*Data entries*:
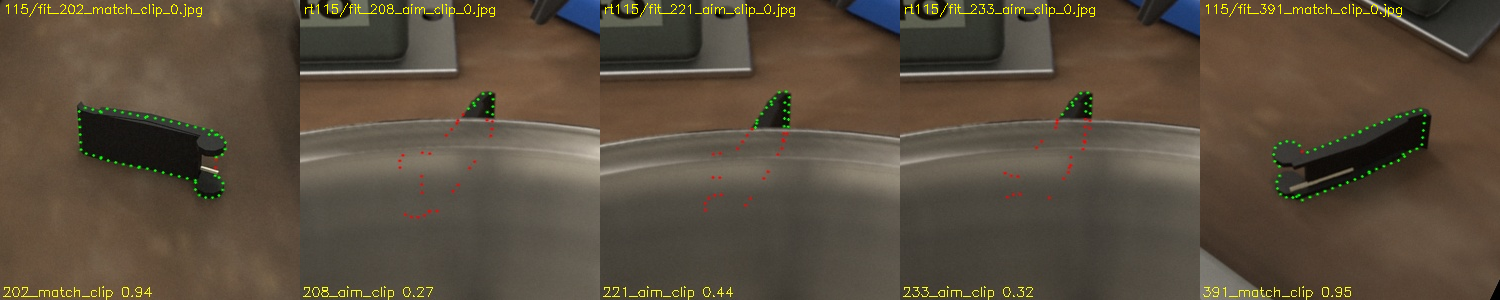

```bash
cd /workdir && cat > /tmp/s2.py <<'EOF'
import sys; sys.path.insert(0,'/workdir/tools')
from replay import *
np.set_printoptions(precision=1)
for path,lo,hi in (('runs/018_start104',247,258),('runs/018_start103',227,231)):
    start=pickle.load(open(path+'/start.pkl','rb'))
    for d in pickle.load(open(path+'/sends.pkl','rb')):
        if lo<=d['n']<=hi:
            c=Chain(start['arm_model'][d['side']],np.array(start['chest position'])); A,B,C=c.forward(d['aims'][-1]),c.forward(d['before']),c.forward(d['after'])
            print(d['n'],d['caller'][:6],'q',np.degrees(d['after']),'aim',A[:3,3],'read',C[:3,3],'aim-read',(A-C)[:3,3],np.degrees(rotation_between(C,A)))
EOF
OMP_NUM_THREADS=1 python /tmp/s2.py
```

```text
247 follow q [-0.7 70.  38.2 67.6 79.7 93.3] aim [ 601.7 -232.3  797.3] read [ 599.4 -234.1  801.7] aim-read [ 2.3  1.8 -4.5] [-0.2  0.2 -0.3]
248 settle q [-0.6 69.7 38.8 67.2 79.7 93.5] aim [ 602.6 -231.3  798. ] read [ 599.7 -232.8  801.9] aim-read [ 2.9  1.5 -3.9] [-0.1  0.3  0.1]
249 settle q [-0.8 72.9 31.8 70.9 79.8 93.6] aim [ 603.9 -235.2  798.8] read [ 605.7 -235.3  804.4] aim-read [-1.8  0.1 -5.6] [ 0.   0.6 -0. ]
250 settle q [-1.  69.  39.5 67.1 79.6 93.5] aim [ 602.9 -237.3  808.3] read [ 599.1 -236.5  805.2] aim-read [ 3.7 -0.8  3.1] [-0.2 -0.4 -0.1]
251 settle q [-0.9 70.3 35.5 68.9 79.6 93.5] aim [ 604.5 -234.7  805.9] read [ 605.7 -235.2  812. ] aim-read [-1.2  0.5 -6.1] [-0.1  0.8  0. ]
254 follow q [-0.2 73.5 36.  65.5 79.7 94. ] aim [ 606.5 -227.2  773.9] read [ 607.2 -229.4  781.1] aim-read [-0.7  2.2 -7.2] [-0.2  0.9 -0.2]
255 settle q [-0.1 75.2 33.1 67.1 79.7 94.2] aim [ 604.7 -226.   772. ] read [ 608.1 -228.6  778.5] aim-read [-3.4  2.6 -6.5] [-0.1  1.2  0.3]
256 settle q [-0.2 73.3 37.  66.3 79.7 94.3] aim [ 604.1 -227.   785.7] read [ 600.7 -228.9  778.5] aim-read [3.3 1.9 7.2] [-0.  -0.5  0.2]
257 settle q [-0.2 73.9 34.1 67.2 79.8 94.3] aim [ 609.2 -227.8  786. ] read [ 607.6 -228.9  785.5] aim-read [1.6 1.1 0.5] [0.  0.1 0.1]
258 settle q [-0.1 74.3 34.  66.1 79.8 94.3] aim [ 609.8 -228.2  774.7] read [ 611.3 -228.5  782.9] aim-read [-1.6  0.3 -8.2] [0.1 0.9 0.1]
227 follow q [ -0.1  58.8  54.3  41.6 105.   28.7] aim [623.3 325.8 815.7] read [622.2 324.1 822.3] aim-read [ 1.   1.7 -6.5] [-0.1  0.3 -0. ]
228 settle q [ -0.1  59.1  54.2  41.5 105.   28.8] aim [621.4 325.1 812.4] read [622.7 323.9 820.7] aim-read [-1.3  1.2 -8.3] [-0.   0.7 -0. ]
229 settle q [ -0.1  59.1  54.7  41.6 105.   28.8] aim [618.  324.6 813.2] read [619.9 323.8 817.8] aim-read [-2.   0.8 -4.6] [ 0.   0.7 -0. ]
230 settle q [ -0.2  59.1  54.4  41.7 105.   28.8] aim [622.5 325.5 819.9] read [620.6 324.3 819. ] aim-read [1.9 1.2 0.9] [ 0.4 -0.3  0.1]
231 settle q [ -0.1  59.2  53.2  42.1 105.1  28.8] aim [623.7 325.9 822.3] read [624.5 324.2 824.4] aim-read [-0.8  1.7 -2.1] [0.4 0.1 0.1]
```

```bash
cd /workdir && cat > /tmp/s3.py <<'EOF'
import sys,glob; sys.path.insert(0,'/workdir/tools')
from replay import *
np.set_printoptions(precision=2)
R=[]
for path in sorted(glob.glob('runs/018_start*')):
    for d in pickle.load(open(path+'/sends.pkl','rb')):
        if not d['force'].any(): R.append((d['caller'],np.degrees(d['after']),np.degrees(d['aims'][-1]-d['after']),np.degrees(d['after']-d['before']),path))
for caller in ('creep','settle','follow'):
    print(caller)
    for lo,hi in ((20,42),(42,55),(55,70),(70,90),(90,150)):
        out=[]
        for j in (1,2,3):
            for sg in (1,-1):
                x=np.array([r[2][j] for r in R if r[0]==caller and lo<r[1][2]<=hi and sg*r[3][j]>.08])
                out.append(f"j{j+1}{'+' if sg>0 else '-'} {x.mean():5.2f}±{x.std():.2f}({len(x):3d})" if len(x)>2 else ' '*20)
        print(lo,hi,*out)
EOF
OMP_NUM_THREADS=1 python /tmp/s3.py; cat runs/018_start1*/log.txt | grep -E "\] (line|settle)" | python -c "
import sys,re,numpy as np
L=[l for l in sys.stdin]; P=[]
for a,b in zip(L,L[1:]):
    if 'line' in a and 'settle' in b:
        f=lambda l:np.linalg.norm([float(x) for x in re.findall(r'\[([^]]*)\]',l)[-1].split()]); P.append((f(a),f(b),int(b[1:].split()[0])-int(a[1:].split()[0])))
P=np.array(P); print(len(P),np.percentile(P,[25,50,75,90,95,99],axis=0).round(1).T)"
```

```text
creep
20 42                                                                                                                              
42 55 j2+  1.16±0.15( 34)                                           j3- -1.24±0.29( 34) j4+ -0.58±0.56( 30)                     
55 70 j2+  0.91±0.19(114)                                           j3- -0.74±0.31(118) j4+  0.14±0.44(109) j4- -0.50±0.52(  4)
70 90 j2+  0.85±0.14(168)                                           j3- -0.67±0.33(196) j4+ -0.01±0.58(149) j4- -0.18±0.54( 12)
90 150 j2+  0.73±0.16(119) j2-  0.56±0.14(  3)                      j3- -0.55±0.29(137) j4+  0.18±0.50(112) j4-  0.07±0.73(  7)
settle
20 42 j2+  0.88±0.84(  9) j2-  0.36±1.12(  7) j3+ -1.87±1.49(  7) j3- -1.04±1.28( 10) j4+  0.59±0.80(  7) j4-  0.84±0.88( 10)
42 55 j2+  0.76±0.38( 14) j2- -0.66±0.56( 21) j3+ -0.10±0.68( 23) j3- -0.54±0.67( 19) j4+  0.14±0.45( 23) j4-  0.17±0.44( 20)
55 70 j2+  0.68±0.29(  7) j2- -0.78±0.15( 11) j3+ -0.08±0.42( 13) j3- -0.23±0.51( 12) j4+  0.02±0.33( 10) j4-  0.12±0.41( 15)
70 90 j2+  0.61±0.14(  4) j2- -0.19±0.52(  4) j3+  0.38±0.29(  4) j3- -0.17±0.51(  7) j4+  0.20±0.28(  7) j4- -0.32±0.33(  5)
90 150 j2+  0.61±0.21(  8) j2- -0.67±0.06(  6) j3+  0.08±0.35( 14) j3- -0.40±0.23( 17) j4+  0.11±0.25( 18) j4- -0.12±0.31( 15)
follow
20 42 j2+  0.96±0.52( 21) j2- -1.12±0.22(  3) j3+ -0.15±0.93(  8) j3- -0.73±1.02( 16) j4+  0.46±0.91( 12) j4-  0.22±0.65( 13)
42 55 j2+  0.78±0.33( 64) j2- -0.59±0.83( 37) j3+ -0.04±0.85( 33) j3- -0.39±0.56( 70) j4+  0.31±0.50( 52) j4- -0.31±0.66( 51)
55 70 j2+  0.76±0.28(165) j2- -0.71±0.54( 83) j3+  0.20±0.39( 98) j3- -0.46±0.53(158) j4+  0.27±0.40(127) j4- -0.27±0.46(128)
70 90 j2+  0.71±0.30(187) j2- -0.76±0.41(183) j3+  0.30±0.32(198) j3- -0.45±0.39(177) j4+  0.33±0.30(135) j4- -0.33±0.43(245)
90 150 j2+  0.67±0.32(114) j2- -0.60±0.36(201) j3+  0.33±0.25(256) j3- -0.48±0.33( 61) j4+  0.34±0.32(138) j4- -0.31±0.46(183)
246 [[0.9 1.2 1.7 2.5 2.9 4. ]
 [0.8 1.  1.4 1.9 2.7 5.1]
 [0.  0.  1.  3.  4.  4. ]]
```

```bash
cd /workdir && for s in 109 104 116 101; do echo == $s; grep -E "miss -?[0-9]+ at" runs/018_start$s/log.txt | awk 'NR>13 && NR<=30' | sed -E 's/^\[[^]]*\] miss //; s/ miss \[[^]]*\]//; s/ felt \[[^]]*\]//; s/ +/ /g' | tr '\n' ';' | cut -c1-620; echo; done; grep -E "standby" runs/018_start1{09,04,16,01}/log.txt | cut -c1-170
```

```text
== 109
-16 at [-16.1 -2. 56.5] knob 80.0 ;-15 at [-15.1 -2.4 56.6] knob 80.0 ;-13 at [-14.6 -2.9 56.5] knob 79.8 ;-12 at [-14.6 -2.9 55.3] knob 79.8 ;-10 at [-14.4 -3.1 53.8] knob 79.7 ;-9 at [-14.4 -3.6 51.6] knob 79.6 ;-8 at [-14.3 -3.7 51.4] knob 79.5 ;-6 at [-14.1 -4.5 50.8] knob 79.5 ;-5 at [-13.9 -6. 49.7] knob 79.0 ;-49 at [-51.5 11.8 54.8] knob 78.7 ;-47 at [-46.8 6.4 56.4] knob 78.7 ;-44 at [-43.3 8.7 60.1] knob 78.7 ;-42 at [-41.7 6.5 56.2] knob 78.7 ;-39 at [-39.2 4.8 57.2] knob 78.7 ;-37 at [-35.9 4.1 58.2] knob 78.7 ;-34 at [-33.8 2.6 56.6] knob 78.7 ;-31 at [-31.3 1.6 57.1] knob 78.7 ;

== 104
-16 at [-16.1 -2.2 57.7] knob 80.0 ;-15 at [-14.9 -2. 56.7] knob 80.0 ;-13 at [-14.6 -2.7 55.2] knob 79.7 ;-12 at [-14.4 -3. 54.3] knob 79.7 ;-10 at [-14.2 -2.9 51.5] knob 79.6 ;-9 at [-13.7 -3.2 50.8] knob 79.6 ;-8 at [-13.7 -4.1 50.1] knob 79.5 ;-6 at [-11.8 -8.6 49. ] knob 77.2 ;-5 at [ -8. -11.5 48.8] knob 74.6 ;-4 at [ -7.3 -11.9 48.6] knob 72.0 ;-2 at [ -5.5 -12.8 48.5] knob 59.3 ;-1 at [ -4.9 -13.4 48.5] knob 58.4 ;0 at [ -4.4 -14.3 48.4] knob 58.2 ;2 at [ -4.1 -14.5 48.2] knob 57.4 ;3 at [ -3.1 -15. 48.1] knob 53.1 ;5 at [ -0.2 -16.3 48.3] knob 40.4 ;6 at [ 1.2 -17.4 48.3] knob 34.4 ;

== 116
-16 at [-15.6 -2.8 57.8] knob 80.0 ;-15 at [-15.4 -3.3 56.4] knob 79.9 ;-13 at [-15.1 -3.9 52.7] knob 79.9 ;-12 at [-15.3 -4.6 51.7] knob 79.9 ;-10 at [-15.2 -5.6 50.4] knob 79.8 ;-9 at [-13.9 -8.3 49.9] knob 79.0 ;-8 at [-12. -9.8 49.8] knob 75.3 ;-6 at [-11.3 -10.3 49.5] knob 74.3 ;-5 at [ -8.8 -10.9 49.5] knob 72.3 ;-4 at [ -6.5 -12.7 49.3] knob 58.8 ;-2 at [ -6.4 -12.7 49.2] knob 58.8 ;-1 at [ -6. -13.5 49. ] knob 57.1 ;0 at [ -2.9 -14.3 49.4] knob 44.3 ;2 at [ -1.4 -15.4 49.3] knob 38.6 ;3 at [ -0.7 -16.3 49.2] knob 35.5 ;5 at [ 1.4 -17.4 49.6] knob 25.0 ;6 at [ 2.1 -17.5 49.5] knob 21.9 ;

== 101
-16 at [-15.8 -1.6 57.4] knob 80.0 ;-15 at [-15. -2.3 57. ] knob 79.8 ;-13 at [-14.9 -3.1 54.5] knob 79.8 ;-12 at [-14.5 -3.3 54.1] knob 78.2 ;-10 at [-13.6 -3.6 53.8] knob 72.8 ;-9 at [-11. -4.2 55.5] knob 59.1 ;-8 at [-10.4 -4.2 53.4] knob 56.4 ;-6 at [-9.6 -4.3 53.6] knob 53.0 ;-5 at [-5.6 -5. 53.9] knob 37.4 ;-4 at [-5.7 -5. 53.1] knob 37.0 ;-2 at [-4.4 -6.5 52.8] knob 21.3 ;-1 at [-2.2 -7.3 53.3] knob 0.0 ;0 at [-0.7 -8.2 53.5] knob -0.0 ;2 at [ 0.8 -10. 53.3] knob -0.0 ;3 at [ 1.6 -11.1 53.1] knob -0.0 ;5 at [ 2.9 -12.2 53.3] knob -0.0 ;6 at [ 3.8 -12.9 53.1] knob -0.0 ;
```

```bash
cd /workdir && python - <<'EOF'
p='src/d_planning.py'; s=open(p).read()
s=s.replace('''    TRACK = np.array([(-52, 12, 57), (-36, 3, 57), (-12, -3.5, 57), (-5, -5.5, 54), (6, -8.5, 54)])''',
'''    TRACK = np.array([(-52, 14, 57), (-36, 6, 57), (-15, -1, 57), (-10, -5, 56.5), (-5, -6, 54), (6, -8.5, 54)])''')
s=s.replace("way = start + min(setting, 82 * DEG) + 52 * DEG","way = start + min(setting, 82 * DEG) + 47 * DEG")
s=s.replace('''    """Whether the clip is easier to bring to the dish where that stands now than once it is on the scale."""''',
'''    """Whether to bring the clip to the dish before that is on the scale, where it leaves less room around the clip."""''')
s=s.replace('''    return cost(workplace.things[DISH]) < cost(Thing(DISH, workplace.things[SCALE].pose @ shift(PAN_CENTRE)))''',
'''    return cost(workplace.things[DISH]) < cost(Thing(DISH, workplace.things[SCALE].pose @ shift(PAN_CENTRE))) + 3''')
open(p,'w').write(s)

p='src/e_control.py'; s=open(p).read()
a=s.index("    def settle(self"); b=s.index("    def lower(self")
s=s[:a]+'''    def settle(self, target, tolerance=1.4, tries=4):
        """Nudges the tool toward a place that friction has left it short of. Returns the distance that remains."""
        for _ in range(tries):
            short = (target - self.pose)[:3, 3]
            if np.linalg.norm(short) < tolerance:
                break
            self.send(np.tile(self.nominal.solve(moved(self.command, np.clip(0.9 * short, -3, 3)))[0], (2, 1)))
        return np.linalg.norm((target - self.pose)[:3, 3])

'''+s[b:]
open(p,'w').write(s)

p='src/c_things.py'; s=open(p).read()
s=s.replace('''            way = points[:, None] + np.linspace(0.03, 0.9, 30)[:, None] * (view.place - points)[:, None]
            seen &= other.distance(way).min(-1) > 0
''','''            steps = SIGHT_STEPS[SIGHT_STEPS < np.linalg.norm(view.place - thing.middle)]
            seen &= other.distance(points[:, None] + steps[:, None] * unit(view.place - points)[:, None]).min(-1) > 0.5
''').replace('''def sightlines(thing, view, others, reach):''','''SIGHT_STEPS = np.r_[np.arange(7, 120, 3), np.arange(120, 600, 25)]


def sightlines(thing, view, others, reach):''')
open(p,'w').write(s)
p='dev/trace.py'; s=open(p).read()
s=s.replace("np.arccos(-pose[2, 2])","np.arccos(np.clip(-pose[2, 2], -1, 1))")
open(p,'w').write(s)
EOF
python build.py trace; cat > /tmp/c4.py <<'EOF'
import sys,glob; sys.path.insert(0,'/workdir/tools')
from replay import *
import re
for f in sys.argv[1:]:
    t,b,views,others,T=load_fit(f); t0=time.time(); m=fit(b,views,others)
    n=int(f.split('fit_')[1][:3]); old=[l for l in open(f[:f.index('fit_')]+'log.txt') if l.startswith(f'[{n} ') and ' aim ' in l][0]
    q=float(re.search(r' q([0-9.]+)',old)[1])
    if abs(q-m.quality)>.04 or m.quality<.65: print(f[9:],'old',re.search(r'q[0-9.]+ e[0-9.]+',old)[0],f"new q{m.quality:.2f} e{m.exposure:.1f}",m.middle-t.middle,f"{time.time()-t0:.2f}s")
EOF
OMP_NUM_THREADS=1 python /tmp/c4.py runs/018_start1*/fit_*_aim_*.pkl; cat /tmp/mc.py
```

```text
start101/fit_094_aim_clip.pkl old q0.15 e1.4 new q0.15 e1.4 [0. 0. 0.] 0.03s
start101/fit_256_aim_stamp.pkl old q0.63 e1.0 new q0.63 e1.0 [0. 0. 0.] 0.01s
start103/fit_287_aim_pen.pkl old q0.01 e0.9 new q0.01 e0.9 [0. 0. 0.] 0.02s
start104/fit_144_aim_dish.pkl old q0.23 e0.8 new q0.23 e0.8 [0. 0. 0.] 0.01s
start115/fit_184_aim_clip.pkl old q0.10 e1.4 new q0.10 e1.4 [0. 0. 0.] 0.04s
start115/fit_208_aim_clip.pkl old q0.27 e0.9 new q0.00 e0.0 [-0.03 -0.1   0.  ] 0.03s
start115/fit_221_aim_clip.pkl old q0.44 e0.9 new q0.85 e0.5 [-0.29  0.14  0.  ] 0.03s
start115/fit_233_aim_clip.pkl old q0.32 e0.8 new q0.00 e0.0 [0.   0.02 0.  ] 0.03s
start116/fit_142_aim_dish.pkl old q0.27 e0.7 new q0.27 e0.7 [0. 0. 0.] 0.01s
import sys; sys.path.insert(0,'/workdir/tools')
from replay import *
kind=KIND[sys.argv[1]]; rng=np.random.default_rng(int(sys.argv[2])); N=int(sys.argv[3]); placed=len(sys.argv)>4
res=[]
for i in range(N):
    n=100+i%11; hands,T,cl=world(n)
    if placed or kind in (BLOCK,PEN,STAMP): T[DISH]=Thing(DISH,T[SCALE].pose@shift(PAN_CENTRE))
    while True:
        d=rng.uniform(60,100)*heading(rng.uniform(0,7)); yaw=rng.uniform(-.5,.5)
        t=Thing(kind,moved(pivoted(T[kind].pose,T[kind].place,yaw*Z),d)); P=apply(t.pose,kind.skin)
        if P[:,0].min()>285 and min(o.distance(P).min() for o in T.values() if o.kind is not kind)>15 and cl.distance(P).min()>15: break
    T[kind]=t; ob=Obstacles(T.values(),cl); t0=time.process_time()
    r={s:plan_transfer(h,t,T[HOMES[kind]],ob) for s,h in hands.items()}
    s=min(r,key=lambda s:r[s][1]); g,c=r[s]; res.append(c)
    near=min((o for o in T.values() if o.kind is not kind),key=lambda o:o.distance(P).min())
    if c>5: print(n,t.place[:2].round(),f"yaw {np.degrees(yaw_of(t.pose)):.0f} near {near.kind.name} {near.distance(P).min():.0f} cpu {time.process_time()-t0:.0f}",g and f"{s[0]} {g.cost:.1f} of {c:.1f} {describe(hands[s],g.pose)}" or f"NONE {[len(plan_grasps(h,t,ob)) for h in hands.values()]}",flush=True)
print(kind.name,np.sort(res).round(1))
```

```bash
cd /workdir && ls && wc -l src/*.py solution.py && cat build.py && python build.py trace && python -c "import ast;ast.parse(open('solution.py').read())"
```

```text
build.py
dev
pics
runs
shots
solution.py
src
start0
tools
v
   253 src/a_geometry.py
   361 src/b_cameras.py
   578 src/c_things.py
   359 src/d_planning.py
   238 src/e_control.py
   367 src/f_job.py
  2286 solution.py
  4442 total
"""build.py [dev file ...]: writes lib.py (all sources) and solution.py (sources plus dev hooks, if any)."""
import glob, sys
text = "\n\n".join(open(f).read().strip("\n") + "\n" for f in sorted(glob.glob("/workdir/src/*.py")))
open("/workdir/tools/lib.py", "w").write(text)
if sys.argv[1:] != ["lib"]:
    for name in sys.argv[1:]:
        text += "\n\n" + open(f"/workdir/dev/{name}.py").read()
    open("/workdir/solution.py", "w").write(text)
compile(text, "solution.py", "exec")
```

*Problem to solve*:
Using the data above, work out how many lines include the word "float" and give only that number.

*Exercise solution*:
2